6) A emoção de Murilo quando foi anunciado o melhor jogador do Mundial de Vôlei (2010) tinha uma razão. O ponteiro teve de superar ao longo da competição uma dor interminável na panturrilha, que causou cãimbras e o fez jogar no sufoco em algumas partidas. Com o alívio do dever cumprido, o camisa número 8 afirmou que nunca viu a seleção passar por tanta dificuldade em um torneio em que saiu vitoriosa. Foi a mais difícil pelos problemas físicos. Até em 2009 nós conversávamos que nunca tinha acontecido muitos problemas físicos na equipe ao longo das competições, dizíamos que éramos muito sortudos por isso. Mas neste mundial foi complicado. Primeiro já pelo problema do Marlon, que não era um problema físico e sim fisiológico, e ele superou… Depois o problema do Bruno na semifinal, quando sentiu o tornozelo esquerdo e o meu na panturrilha e hoje também sentindo o tornozelo. “Isso é ainda melhor para gente tentar se ajudar em quadra”.  
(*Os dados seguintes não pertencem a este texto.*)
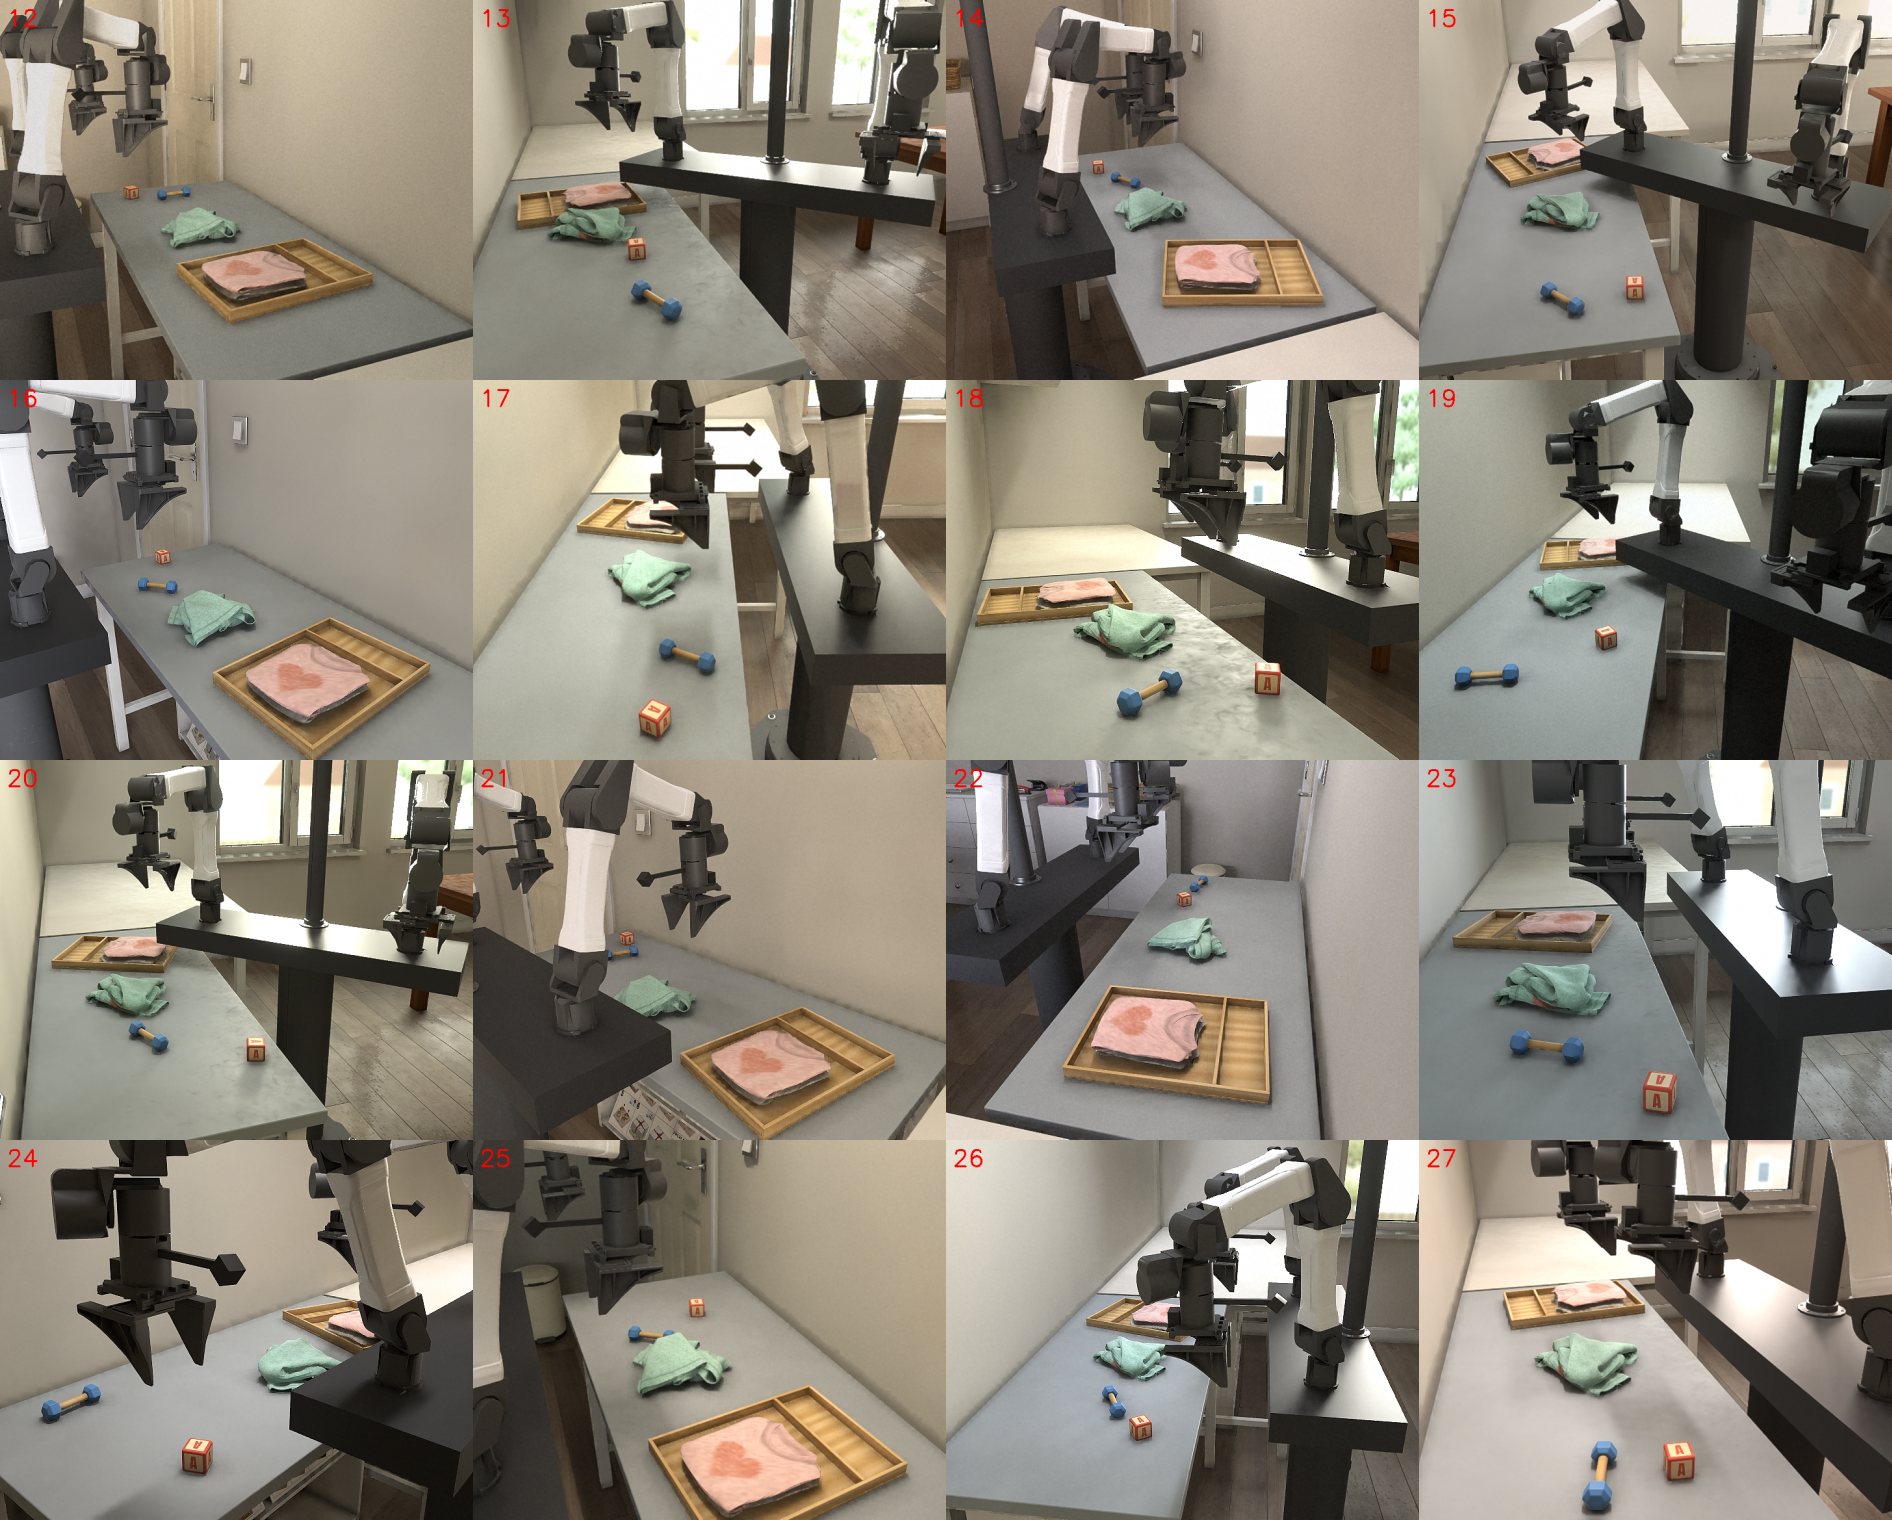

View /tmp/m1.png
7) O atleta Giba, desde os jogos da Liga não atuava e não atuou efetivamente nesse mundial, possivelmente poupado por motivos médicos. Passou a ser o “segundo” do técnico, dando apoio e instruções aos seus colegas. Todavia, no Brasil, deixou escapar uma brincadeira pouco saudável para um atleta de seu nível: “Creio que a Fivb deveria daqui para frente realizar um campeonato mundial com todos os outros países; aquele que vencer, disputará com o Brasil quem será o campeão”. Lamento, mas notei certa empáfia em suas palavras. Como deve ser difícil voltar a por os pés no chão após vôos tão altos! E lembrar que em 2002 foi pego no exame antidoping na Itália, fato este abafado na grande imprensa, inclusive com a ida de um bombeiro à Bota. Certamente a divulgação do fato comprometeria a boa imagem do garoto-propaganda do patrocinador oficial.